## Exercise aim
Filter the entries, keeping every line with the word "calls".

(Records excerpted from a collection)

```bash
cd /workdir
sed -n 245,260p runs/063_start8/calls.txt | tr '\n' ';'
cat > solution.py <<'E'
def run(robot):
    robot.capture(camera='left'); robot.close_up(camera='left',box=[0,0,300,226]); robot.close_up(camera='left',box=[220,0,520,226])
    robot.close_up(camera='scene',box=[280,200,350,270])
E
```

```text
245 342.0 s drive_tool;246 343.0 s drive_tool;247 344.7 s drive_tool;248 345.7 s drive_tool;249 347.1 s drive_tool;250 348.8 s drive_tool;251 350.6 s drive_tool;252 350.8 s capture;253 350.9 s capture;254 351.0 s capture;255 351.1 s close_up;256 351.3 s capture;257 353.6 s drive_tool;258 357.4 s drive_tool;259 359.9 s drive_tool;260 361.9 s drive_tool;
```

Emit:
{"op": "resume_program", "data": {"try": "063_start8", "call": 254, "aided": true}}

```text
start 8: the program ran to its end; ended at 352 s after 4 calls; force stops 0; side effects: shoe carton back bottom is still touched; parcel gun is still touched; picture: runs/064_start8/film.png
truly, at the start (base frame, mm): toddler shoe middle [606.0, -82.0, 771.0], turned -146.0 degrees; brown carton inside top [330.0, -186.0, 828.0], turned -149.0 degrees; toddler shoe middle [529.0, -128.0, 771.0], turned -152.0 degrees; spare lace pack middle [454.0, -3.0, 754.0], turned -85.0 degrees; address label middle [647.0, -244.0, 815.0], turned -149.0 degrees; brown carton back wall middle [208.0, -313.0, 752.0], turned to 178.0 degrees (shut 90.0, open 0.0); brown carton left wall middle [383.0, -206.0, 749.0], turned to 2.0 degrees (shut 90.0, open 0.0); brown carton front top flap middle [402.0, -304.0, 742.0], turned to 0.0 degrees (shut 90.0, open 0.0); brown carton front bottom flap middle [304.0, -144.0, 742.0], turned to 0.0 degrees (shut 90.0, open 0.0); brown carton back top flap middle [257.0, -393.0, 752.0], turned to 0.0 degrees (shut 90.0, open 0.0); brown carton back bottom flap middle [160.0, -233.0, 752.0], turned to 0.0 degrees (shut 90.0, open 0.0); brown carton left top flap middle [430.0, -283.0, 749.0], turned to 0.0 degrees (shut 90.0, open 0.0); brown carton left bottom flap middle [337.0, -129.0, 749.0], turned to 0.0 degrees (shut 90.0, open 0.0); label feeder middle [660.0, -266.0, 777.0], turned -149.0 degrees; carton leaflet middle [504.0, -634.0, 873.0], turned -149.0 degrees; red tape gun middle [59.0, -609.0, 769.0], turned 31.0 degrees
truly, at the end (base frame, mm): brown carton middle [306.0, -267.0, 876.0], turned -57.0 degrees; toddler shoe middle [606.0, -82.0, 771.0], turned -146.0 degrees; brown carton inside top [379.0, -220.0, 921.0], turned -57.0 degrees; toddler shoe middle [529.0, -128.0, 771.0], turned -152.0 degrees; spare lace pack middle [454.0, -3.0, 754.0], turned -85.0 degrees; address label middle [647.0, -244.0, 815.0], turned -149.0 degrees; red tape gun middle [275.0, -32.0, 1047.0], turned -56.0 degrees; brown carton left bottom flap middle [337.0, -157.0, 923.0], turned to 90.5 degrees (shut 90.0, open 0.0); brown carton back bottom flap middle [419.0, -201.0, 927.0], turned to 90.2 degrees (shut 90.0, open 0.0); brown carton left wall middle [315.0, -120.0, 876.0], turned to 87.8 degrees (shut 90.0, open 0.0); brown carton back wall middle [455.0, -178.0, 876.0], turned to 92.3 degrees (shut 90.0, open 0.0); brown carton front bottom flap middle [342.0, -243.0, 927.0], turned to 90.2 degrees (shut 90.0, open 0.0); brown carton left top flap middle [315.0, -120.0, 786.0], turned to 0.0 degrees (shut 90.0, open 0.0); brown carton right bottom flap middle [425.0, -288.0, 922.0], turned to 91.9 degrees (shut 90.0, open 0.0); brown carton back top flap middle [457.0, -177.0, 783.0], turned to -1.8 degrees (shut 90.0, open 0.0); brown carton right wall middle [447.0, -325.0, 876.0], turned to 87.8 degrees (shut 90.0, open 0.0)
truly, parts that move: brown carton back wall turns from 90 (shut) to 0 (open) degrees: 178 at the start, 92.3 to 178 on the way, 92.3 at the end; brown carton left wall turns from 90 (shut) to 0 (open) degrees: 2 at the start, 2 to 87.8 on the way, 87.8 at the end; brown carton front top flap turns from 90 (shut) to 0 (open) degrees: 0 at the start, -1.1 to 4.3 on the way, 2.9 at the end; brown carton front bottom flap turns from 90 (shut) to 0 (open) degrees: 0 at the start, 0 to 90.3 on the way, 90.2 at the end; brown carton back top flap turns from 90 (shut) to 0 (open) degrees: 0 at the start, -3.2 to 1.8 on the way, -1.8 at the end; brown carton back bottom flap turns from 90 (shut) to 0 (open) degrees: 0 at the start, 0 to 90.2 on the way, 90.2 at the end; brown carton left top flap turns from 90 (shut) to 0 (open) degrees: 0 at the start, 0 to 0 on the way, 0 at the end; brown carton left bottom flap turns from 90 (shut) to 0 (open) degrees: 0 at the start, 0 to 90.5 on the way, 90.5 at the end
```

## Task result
sed -n 245,260p runs/063_start8/calls.txt | tr '\n' ';'
start 8: the program ran to its end; ended at 352 s after 4 calls; force stops 0; side effects: shoe carton back bottom is still touched; parcel gun is still touched; picture: runs/064_start8/film.png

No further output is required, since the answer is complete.